Lim x → 1 નું મહત્વ શું છે?

Steps to Solve

1. Identify the function

Determine the function you are analyzing as $x$ approaches 1. For example, let's say the function is $f(x) = \frac{x^2 - 1}{x - 1}$.

2. Substitute the value

Substitute $x = 1$ into the function to check if it results in an indeterminate form, like $\frac{0}{0}$.

For the function $f(x) = \frac{x^2 - 1}{x - 1}$: $$ f(1) = \frac{1^2 - 1}{1 - 1} = \frac{0}{0} $$ This indicates we need to simplify further.

3. Simplify the function

Factor the numerator if possible. In our case, $x^2 - 1$ factors to $(x - 1)(x + 1)$.

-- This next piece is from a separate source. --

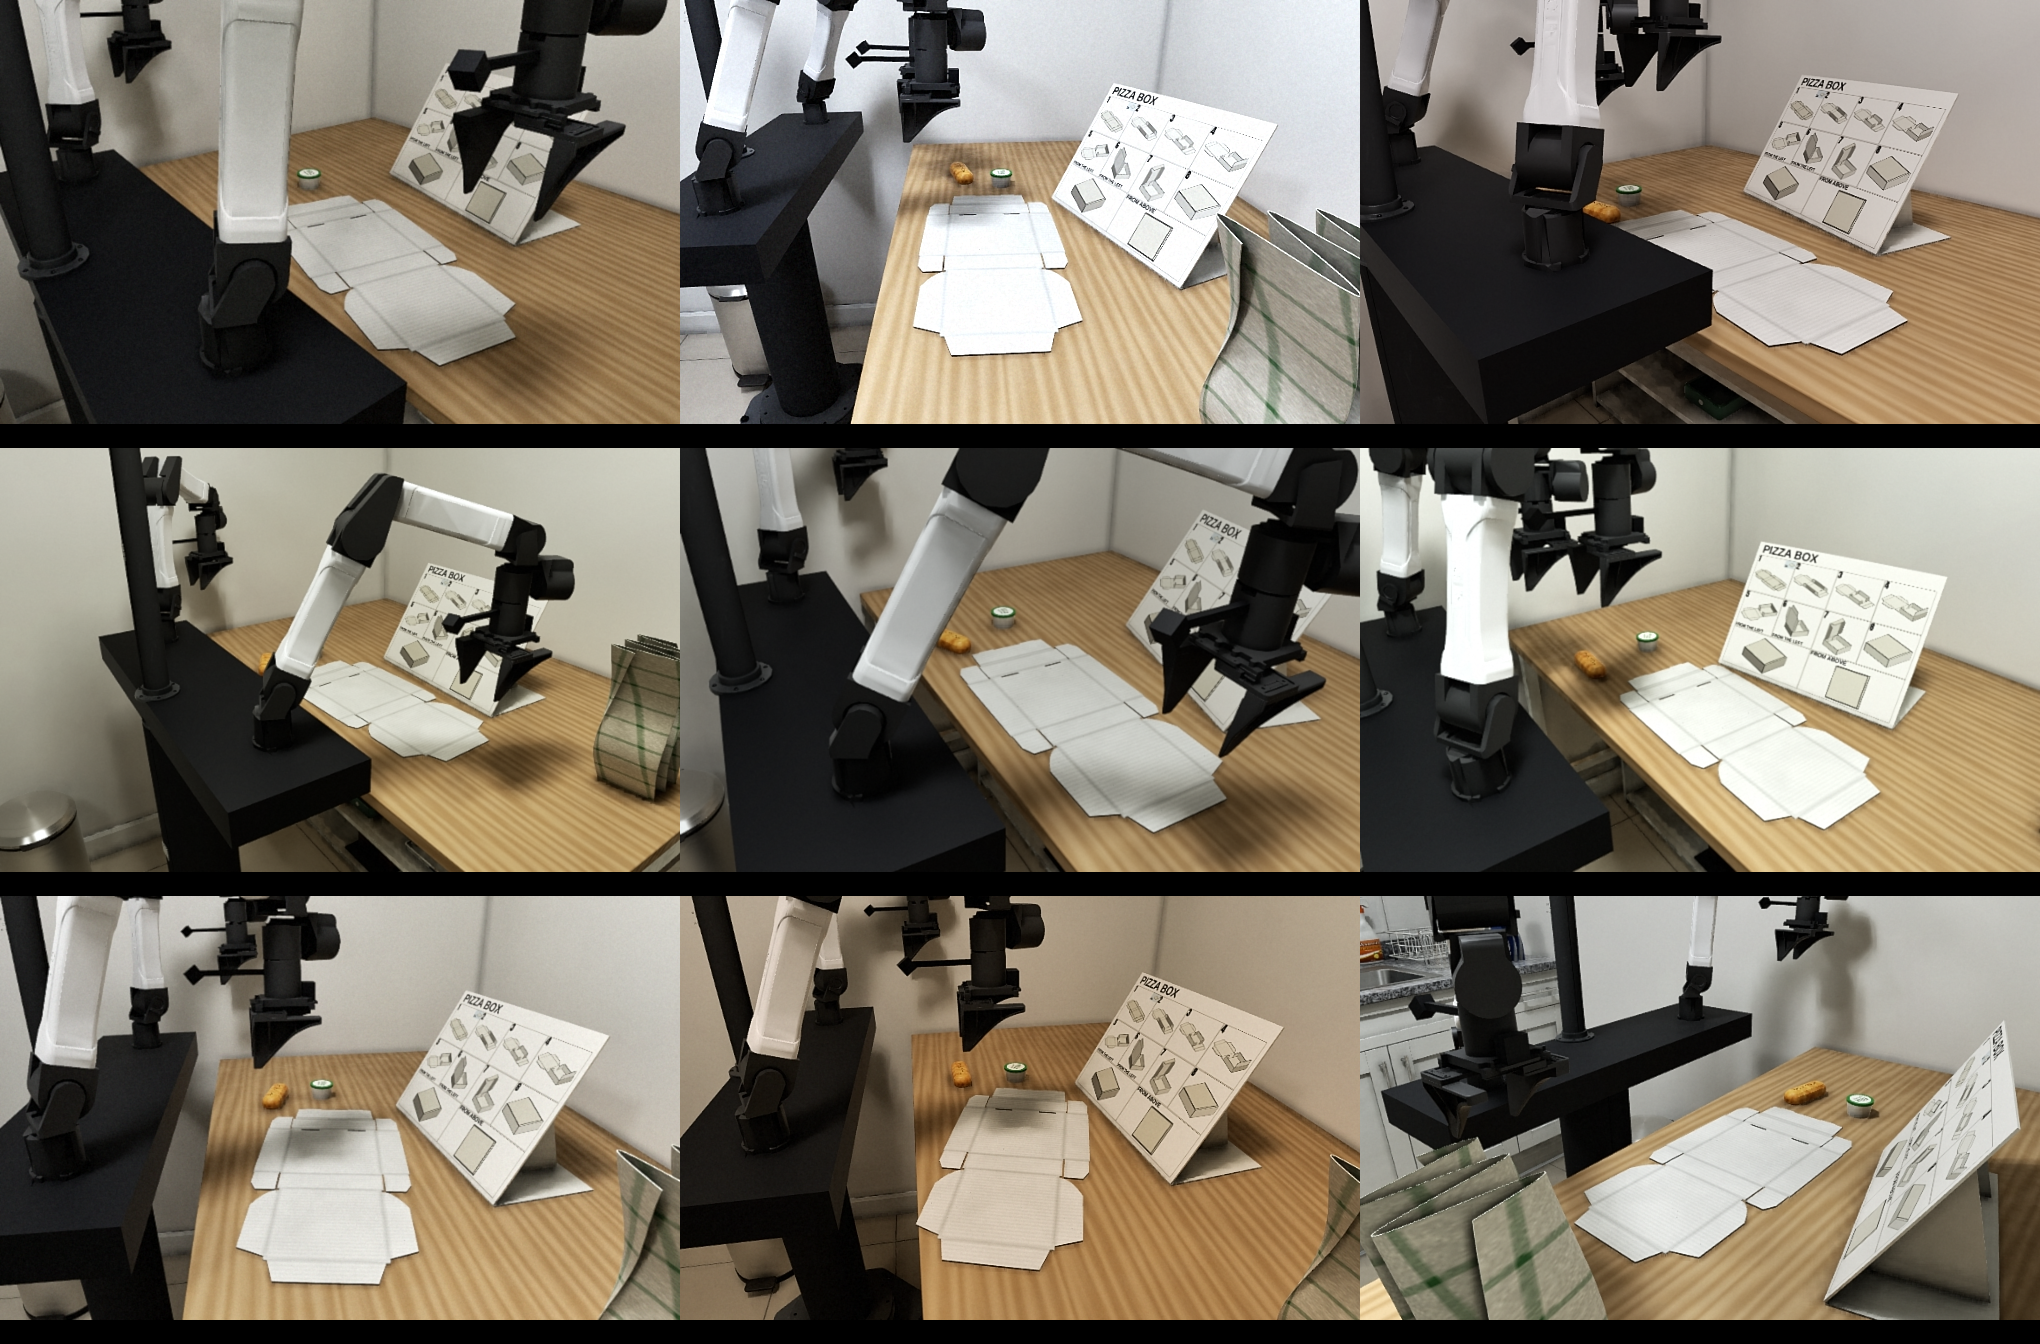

Thus: $$ f(x) = \frac{(x - 1)(x + 1)}{x - 1} $$ Now we can cancel the $(x - 1)$ terms (for $x \neq 1$): $$ f(x) = x + 1 $$

4. Evaluate the limit

Now substitute $x = 1$ in the simplified function: $$ \lim_{x \to 1} f(x) = 1 + 1 = 2 $$

5. Conclusion of the limit

Thus, the significance of the limit as $x$ approaches 1 is $2$.